According to data from the Federal Reserve and TransUnion, American consumers paid off a total of $82.9 billion in credit card debt in 2020. Credit card balances continued to drop by $49 billion in the first quarter of 2021, which is the second-largest quarterly balance decline seen since 1999. Despite this fact, more than 20 million American consumers have their student loan debts in forbearance.
For the most part, financial advisors recommend that consumers pay down any debts they have that carry the highest interest rates, which is why credit cards are usually the first focus. With stimulus programs still in place, providing extra income to consumers temporarily, many financial advisors argue a different theory should be followed.
Instead of focusing on the debt with the highest interest rate, consumers should look at all their debts and consider other options, such as refinancing other debt sources to lower their interest rates or modify payments. Refinancing could be a possibility for unsecured personal loans, as well as for mortgage debt. With lower interest rates, consumers are encouraged to take advantage of this opportunity to save money and lower monthly payments, making it easier to pay off debts in full.
Once credit card debt is paid off, many financial advisors recommend that consumers focus next on paying off their car loans.

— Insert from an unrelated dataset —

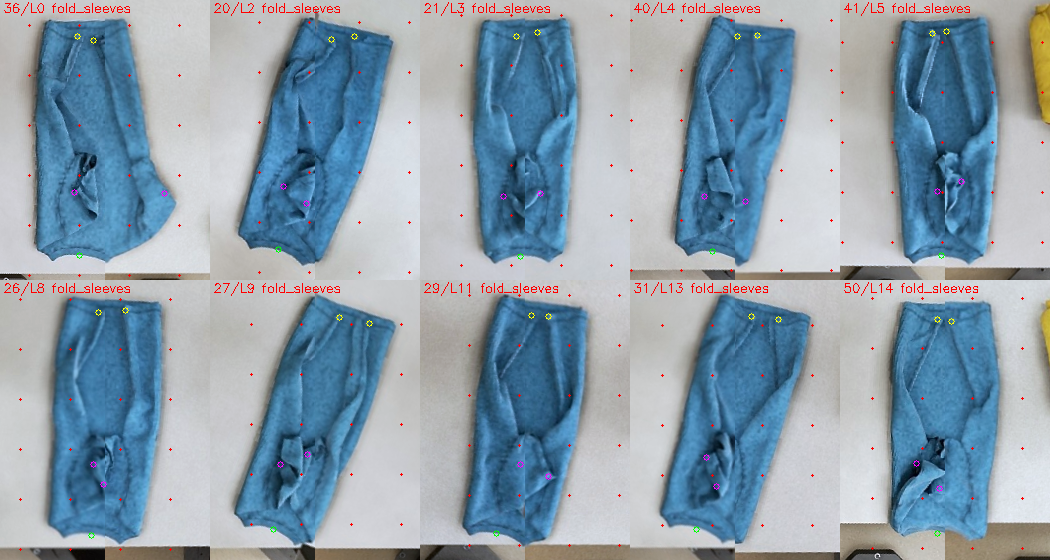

A car loses its value significantly as soon as it is driven, which is why so many consumers find themselves owing more on the car loan than the vehicle is worth. The interest rates of car loans tend to be moderate to high, although not always as high as credit card debt, depending on the consumer. Many times, it is advisable to either sell the car and use the proceeds to pay off what is owed on the loan or to refinance the loan.
Once personal loans, credit card debt, and car loans are paid off by the consumer, it may then be advisable to pay off outstanding federal student loans. Since payments and interest is paused on federal student loans until September 30, 2021. During this time, any payment will go towards principal and not interest rate. Paying down this debt will only help improve the consumer’s credit score.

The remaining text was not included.